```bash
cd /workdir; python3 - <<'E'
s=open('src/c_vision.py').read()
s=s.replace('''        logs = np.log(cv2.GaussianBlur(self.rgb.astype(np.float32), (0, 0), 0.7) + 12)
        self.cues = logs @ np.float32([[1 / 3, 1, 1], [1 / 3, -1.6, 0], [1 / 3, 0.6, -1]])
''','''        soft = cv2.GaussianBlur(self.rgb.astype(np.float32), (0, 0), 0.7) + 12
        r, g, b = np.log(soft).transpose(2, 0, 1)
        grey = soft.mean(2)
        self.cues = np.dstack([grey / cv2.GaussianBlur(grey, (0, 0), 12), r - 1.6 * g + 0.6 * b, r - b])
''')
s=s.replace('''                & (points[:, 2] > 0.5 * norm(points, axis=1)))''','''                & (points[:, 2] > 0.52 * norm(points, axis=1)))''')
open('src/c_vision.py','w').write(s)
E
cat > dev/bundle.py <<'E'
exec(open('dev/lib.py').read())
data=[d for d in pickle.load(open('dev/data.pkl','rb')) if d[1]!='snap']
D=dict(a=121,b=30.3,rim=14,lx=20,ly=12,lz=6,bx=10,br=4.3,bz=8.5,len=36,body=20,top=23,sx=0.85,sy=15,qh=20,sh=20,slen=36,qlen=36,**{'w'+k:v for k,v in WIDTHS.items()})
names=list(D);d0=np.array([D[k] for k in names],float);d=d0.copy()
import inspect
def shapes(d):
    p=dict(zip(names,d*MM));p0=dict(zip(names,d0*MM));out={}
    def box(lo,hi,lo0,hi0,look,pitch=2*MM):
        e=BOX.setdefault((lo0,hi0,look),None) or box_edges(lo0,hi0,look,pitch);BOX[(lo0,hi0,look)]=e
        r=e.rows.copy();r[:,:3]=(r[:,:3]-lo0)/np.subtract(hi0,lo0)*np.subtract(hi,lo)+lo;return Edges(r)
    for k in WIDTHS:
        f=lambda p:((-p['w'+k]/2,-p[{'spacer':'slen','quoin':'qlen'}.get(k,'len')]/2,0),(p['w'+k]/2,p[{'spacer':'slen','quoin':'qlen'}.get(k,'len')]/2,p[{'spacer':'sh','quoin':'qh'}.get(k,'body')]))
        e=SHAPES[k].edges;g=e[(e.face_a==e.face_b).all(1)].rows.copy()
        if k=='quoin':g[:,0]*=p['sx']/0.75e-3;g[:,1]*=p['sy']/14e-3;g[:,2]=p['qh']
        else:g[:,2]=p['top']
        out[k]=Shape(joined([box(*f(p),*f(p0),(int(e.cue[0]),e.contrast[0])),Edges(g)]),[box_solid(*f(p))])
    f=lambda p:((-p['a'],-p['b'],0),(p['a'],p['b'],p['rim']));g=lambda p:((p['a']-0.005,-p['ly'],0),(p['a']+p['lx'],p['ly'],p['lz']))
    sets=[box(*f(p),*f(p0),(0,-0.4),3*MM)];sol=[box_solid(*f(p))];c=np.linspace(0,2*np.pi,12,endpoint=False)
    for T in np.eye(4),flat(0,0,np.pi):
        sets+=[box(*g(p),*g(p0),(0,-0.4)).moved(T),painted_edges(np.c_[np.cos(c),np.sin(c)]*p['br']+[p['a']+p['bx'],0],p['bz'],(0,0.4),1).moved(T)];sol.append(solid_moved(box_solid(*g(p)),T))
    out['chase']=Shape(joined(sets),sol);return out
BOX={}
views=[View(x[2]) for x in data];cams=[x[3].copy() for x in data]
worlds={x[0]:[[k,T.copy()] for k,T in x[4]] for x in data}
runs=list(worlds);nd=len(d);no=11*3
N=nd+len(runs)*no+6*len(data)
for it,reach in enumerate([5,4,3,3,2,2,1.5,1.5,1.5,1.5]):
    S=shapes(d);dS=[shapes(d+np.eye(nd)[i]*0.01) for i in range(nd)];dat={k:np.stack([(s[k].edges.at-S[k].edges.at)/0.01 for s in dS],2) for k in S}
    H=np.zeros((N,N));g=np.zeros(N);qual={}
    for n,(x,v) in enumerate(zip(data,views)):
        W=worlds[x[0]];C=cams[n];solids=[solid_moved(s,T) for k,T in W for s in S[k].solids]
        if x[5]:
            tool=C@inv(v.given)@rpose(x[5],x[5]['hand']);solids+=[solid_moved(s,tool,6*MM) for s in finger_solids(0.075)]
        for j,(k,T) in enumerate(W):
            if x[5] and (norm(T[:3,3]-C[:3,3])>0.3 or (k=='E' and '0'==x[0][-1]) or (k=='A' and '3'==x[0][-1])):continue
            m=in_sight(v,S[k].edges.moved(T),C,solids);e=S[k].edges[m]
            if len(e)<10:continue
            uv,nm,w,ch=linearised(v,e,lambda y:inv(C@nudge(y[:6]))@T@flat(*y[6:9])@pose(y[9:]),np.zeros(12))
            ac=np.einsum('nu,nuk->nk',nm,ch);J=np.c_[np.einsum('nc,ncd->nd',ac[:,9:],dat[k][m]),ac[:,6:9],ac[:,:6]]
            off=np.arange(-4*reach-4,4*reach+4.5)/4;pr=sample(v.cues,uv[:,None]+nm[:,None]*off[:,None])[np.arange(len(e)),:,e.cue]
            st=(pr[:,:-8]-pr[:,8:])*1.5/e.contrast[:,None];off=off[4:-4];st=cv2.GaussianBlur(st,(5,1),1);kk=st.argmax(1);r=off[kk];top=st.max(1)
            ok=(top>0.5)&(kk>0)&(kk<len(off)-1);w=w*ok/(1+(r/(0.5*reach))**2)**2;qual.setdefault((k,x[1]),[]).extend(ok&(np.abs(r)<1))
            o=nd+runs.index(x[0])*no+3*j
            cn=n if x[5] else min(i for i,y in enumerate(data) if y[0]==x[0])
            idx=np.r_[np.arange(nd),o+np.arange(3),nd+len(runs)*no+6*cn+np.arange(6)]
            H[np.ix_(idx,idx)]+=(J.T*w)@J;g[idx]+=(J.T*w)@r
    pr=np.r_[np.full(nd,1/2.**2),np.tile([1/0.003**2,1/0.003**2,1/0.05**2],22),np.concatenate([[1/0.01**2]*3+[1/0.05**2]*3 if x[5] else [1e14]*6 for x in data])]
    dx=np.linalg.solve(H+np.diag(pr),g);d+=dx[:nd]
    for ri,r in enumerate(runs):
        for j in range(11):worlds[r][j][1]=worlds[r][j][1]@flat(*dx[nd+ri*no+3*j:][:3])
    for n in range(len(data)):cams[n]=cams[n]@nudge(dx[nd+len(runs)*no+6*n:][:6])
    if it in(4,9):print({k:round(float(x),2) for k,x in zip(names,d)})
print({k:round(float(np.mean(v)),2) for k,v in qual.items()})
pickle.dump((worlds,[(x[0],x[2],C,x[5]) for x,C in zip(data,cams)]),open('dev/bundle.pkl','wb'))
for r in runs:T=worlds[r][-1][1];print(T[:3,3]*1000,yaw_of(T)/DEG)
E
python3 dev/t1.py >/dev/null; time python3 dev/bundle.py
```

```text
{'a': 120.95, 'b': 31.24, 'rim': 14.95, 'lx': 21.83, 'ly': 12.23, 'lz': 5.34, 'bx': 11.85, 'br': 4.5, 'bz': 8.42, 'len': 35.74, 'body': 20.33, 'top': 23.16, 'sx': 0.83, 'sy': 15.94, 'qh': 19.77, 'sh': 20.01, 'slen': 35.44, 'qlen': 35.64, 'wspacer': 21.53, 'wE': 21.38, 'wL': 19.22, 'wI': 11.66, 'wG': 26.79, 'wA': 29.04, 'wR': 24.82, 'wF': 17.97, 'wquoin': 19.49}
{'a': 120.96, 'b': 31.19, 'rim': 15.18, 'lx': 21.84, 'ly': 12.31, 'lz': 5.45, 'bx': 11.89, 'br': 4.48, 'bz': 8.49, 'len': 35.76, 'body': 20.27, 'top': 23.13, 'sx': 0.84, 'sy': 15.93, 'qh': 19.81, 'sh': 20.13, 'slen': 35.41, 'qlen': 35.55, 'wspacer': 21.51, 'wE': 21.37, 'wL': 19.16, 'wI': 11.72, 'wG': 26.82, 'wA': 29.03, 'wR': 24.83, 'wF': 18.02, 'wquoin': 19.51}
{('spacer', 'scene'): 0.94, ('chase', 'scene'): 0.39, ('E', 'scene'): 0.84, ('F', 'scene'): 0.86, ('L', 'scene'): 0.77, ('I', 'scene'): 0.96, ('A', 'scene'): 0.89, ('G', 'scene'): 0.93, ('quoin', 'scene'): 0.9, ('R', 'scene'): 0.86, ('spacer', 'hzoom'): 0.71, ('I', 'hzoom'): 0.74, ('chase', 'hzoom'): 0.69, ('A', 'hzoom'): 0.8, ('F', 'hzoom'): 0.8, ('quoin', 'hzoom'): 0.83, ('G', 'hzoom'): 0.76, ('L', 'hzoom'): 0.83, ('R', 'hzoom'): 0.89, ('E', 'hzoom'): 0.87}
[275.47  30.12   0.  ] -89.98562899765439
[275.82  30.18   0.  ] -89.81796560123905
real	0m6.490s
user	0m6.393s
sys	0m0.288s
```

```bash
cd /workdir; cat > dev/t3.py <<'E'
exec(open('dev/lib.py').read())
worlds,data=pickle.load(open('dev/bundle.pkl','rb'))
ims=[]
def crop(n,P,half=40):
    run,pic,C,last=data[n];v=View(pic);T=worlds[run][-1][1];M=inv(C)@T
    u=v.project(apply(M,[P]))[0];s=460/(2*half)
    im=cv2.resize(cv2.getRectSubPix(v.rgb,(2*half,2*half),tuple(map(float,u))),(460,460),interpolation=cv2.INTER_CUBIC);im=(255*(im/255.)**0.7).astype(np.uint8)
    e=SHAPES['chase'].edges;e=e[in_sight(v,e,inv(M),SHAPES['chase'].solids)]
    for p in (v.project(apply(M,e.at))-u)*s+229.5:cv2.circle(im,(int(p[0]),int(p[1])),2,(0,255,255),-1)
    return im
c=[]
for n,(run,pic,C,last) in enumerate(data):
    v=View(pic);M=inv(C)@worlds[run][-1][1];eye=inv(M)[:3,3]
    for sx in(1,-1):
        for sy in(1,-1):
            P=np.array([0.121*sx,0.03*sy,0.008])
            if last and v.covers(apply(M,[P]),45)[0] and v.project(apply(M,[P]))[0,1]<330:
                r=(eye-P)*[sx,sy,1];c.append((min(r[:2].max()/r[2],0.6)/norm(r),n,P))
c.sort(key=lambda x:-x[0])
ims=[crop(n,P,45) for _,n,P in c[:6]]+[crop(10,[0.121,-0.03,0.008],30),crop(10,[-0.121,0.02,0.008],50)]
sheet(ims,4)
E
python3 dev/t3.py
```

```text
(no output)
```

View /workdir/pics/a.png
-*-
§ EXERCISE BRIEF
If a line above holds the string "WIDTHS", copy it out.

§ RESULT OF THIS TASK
D=dict(a=121,b=30.3,rim=14,lx=20,ly=12,lz=6,bx=10,br=4.3,bz=8.5,len=36,body=20,top=23,sx=0.85,sy=15,qh=20,sh=20,slen=36,qlen=36,**{'w'+k:v for k,v in WIDTHS.items()})
    for k in WIDTHS:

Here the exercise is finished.